Cryptocurrency traders anticipate a “bullish July” after $124 million is poured into BTC ETFs

  • According to one trading firm, bitcoin has a median return of 9.6% in July and has a tendency to rise sharply.
  • The price of Bitcoin has fluctuated between $59,000 and $74,000 since April, but past patterns point to a possibly positive July.
  • Seasonal cycles can affect cryptocurrency prices and cause predictable fluctuations. Examples of these cycles include profit-taking around tax season in April and May and heightened demand in December.
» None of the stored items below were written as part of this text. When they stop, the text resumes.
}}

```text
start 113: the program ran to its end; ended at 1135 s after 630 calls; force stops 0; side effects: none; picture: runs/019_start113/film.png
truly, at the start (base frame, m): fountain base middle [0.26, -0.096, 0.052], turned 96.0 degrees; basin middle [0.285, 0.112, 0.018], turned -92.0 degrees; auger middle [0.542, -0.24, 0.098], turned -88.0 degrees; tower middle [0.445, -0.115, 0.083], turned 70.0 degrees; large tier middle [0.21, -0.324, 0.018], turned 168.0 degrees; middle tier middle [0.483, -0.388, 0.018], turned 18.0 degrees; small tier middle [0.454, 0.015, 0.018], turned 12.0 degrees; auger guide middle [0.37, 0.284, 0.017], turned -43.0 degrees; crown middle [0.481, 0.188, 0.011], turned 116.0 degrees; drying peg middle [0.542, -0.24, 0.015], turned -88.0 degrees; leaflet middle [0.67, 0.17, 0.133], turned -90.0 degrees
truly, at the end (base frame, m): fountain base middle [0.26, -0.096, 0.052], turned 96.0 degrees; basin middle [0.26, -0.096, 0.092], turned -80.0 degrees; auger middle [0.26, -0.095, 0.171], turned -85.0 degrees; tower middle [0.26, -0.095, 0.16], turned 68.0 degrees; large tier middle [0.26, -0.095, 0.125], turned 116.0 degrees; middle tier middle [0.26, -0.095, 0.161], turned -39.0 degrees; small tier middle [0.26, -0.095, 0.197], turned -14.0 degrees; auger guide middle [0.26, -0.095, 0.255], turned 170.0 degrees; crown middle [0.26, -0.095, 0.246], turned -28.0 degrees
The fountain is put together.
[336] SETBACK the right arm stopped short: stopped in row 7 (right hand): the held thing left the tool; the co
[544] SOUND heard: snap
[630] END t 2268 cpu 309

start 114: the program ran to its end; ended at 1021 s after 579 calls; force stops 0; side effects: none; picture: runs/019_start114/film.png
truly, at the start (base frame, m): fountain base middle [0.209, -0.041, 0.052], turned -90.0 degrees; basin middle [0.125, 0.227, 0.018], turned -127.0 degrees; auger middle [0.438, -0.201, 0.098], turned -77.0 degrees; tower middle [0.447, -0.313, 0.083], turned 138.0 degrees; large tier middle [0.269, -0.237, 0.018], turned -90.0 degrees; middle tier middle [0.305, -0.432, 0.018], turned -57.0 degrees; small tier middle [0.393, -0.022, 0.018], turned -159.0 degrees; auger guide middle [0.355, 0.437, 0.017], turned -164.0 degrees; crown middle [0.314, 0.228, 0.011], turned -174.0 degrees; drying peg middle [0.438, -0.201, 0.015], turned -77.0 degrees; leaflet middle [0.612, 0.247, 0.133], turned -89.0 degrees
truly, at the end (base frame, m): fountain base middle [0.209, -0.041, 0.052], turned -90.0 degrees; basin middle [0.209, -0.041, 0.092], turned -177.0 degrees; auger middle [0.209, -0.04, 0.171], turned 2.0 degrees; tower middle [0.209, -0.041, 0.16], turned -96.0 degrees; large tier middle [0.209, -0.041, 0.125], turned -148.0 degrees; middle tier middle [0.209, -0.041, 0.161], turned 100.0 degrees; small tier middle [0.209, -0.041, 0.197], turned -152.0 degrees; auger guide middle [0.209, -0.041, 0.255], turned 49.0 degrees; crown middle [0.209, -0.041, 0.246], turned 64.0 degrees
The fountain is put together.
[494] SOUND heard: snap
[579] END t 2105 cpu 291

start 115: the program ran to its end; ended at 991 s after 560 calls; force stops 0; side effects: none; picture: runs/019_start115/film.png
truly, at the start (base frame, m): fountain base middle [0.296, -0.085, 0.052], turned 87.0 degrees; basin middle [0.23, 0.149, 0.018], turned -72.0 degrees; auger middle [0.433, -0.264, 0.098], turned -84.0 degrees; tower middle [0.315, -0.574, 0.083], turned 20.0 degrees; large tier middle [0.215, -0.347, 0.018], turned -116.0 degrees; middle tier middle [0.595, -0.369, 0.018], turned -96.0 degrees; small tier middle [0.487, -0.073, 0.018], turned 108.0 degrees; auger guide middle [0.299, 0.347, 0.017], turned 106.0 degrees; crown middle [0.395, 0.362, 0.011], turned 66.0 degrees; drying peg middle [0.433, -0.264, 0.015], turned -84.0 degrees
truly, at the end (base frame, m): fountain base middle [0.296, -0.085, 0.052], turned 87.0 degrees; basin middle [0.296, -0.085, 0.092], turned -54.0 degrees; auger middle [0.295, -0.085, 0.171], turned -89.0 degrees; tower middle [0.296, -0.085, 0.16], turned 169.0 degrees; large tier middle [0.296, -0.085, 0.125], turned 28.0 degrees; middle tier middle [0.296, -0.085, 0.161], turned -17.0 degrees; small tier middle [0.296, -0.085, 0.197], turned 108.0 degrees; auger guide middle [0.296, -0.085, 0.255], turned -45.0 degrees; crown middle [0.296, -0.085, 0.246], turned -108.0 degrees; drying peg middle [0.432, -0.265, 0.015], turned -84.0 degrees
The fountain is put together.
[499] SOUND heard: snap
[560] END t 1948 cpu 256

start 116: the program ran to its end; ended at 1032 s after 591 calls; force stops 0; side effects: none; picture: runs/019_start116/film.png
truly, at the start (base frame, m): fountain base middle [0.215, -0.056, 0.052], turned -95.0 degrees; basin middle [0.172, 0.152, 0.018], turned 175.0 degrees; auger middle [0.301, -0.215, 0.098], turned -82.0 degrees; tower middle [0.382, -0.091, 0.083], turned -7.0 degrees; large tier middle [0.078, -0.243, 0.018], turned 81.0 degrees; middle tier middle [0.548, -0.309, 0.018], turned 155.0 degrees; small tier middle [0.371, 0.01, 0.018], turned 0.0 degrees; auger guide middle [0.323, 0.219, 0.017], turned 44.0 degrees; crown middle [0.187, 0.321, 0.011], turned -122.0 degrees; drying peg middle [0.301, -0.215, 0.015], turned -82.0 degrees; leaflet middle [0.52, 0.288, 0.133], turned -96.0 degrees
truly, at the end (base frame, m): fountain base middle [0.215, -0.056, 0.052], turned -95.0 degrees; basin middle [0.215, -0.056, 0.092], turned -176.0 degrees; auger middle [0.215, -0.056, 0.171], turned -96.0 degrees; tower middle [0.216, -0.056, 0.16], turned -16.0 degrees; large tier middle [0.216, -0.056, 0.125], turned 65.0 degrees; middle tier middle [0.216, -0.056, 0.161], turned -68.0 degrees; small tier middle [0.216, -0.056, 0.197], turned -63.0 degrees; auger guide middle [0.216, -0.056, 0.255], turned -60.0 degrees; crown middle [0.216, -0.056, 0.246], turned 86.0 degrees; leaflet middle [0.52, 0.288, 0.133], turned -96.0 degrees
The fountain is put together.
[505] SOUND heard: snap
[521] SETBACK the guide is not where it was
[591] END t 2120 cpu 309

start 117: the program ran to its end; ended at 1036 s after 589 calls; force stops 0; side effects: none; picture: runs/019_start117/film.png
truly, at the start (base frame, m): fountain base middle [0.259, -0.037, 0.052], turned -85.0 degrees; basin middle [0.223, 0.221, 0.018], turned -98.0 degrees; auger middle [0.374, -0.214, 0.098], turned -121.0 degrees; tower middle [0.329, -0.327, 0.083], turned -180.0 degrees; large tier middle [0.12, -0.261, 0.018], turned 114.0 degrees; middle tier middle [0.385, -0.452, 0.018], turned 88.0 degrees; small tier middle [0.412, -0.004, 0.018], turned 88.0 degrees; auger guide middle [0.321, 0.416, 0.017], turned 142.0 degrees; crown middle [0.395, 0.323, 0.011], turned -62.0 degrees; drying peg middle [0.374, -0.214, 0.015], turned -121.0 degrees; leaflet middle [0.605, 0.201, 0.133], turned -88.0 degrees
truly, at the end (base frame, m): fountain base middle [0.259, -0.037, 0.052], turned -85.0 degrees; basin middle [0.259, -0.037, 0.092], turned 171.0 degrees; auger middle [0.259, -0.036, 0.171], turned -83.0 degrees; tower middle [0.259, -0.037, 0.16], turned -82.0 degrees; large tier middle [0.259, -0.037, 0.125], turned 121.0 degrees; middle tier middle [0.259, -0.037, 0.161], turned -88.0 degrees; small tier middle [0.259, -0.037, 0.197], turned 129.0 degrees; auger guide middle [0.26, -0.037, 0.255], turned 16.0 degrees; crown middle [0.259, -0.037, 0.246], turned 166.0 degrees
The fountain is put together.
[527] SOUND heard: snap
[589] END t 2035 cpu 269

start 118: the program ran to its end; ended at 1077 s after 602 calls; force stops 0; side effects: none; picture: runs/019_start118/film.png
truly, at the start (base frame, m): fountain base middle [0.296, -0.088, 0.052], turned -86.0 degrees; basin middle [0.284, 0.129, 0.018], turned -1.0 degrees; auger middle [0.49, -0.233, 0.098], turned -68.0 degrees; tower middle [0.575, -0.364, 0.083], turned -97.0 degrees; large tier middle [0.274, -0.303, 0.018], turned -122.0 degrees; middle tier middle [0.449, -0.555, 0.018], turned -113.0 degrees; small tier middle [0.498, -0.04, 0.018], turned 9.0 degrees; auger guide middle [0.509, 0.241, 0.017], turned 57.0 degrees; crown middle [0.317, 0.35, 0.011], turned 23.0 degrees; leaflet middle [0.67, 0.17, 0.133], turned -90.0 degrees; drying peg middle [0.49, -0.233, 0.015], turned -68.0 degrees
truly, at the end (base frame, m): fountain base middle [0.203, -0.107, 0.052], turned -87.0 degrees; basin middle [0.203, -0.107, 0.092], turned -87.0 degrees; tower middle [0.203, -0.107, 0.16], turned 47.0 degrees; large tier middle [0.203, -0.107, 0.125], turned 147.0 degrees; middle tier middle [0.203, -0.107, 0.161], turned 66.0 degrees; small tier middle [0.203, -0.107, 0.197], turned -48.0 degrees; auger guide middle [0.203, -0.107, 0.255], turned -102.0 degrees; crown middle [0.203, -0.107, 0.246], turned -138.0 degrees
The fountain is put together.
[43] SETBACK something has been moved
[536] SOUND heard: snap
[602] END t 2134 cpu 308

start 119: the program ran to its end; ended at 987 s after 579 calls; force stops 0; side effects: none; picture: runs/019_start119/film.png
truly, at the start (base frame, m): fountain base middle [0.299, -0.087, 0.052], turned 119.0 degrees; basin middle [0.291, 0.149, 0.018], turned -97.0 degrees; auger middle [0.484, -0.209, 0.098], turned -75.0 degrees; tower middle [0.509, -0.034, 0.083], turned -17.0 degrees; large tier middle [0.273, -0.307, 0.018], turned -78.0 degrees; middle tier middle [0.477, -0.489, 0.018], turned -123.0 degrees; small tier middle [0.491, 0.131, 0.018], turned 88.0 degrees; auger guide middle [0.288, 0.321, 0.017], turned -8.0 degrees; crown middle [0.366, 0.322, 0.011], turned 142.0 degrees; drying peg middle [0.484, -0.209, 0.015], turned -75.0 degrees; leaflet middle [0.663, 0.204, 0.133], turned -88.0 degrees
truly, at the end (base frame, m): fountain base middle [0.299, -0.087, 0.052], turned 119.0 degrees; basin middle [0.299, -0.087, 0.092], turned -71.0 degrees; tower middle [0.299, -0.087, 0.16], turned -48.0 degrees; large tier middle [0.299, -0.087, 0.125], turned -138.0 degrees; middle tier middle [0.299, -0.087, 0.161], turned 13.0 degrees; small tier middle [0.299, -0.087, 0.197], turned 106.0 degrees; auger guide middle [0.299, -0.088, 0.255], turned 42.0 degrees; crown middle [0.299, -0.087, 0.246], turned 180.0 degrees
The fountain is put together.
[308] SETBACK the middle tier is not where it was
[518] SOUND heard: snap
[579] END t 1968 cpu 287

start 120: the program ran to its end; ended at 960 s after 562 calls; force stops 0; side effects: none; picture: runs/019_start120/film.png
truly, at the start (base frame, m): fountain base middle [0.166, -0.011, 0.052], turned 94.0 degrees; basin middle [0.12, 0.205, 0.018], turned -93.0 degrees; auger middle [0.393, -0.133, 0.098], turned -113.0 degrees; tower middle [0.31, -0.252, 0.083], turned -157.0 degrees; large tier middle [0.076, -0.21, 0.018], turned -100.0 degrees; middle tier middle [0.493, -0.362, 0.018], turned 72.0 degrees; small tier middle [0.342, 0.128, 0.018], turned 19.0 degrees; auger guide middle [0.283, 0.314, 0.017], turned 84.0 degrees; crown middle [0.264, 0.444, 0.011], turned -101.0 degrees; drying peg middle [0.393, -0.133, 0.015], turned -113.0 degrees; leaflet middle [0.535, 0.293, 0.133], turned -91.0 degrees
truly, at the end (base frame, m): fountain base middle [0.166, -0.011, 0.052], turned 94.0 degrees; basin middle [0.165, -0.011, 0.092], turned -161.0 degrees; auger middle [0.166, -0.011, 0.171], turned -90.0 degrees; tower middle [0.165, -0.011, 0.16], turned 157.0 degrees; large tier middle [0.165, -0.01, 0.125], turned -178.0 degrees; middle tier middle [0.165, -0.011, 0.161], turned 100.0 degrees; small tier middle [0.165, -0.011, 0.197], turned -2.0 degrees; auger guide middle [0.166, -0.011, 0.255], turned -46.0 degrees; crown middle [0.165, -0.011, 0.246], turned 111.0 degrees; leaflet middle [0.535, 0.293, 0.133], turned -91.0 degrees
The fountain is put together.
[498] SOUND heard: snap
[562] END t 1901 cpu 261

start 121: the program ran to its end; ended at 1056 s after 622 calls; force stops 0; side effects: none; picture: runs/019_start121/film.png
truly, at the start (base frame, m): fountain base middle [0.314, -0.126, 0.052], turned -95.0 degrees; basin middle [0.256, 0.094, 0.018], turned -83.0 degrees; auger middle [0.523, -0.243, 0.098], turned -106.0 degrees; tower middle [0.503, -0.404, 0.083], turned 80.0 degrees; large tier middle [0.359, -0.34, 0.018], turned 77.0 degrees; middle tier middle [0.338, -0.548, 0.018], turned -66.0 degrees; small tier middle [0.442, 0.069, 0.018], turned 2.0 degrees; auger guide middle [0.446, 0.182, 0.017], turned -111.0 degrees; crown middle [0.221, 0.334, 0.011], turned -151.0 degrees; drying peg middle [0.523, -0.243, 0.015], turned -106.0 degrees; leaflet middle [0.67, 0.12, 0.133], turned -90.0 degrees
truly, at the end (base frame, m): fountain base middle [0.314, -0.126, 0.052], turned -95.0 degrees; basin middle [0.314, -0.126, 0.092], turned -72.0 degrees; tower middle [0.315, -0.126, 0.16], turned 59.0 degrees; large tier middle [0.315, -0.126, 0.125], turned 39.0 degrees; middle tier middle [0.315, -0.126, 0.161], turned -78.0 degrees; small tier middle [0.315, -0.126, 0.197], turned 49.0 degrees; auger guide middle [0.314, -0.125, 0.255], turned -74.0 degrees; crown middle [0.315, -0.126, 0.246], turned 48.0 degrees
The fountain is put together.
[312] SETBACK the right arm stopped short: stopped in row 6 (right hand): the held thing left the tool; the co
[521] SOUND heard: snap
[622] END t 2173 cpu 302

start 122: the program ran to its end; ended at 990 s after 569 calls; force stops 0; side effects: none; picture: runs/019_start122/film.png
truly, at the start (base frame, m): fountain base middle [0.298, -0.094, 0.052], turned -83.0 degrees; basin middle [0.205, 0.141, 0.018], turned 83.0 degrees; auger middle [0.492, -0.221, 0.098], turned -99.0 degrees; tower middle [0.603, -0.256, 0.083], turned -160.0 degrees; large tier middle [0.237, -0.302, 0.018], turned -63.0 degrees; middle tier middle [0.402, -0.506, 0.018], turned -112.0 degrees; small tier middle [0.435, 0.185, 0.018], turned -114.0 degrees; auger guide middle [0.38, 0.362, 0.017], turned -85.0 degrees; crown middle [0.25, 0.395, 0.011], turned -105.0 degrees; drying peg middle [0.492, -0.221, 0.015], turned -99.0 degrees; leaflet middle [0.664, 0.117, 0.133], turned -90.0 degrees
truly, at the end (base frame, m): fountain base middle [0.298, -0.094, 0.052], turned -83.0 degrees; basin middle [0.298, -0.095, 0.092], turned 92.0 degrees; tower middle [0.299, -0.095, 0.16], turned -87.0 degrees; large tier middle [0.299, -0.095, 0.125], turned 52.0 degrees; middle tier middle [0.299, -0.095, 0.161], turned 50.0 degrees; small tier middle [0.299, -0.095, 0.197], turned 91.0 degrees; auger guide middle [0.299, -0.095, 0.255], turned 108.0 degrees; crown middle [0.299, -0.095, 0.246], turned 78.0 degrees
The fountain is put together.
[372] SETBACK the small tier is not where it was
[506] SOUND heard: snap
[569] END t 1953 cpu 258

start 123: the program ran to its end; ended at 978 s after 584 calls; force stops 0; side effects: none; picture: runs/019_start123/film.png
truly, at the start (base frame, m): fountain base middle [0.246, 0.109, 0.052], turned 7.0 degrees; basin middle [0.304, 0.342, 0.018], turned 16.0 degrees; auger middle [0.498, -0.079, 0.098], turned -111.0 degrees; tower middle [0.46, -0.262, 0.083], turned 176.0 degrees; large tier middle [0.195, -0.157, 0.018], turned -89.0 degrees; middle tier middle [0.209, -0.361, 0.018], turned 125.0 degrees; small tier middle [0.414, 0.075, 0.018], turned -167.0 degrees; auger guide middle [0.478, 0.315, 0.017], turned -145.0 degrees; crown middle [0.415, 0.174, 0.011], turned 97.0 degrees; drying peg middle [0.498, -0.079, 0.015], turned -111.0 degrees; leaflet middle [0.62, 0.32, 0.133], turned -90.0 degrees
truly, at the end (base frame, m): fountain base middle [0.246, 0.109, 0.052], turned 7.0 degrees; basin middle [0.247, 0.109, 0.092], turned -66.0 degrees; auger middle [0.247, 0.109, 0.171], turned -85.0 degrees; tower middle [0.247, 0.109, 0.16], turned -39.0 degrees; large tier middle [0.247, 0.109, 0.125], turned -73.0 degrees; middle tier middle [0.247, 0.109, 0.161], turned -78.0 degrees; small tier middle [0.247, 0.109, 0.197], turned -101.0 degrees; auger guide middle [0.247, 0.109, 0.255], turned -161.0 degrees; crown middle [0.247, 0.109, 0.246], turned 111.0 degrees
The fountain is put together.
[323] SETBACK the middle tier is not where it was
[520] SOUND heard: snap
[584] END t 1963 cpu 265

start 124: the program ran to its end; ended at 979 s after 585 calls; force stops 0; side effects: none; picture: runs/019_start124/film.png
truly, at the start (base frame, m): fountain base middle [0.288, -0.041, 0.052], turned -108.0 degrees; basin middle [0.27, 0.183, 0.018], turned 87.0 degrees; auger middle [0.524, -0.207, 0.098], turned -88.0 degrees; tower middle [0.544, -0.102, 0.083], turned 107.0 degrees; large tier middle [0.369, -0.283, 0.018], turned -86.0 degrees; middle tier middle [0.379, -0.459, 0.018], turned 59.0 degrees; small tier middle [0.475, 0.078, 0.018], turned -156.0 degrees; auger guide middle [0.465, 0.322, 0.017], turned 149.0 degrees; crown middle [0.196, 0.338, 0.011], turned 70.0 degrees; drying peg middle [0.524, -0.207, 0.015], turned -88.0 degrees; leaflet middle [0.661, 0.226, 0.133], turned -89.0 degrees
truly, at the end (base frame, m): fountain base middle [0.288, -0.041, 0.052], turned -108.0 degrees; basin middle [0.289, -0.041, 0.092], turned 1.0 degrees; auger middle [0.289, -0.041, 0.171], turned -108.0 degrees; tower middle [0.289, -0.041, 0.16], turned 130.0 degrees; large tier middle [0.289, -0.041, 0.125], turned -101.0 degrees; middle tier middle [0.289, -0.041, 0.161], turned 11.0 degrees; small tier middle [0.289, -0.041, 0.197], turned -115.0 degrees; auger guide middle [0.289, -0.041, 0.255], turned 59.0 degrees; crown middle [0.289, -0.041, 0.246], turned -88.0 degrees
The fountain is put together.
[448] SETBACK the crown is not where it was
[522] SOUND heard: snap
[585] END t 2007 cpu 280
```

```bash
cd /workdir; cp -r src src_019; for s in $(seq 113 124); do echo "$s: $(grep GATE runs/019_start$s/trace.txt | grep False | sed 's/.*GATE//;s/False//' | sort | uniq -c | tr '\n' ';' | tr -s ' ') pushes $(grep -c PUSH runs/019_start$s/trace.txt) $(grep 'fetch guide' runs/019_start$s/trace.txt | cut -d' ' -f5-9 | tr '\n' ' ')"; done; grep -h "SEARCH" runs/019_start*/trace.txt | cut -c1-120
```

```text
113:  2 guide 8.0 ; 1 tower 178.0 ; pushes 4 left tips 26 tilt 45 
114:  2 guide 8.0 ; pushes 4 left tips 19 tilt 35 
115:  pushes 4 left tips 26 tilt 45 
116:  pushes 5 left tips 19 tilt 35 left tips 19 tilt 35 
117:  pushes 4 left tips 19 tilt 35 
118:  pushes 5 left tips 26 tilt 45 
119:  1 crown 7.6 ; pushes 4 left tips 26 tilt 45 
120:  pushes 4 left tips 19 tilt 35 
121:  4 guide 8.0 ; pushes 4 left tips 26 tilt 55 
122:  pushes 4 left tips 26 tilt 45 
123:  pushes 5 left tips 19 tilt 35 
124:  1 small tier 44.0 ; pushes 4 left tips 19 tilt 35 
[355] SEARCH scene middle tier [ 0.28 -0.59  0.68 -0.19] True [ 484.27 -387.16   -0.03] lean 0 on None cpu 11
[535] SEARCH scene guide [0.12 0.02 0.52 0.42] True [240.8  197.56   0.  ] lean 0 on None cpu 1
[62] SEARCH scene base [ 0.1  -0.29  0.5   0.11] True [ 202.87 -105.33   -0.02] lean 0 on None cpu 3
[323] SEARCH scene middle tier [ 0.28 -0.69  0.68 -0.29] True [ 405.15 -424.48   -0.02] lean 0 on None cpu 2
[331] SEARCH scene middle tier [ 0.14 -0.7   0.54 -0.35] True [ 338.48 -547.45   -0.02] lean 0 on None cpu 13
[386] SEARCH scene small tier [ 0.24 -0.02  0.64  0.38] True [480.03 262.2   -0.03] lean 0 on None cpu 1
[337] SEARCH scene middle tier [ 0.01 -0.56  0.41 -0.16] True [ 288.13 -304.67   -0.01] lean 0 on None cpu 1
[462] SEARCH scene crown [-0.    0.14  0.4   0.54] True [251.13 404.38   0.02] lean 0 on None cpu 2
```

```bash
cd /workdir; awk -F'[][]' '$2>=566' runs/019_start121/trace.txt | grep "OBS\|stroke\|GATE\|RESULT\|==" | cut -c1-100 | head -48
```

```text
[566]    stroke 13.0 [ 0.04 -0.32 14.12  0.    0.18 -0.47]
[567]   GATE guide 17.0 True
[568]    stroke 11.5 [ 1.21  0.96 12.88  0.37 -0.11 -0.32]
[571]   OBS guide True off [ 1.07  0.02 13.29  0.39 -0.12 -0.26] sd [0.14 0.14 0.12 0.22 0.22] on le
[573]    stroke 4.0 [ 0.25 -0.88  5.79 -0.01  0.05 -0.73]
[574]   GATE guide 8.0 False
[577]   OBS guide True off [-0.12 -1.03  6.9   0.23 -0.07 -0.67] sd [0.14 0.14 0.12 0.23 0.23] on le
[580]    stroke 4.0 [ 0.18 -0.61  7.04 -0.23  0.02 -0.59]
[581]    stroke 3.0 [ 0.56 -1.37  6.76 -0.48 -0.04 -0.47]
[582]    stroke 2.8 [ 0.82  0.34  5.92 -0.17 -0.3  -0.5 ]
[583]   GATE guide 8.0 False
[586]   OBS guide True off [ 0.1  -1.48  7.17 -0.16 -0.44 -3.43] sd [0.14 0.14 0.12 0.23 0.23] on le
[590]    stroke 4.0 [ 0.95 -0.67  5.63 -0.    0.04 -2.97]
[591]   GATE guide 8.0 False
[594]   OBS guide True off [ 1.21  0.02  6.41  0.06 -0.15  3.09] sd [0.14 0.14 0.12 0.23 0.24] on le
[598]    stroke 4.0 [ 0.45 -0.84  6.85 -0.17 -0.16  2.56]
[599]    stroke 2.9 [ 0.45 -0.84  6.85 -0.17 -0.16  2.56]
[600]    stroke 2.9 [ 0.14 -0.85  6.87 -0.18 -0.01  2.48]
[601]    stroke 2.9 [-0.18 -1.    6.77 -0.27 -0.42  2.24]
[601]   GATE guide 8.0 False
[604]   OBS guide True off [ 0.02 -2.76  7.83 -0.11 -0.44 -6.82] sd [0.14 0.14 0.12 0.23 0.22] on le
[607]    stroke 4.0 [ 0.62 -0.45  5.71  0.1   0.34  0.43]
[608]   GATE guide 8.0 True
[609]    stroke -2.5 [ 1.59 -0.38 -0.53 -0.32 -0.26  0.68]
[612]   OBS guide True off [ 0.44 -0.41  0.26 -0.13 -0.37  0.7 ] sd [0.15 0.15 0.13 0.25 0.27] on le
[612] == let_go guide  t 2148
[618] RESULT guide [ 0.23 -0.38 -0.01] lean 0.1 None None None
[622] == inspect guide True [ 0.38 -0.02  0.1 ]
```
After months of falls and rangebound trading, supporters of Bitcoin (BTC) may have cause for celebration in the upcoming weeks as potential seasonal cycles drive up the price of the largest cryptocurrency.

Due to billions of sales, impending selling pressure, withdrawals from exchange-traded funds (ETFs), and a high in negative sentiment among regular traders, Bitcoin has fluctuated between $59,000 and $74,000 since April.

However, July, a traditionally bullish month, may soon change that. After more than $900 million in withdrawals throughout the course of the month, U.S.-listed ETFs experienced inflows of around $130 million on the opening day of the month, the biggest amount since early June.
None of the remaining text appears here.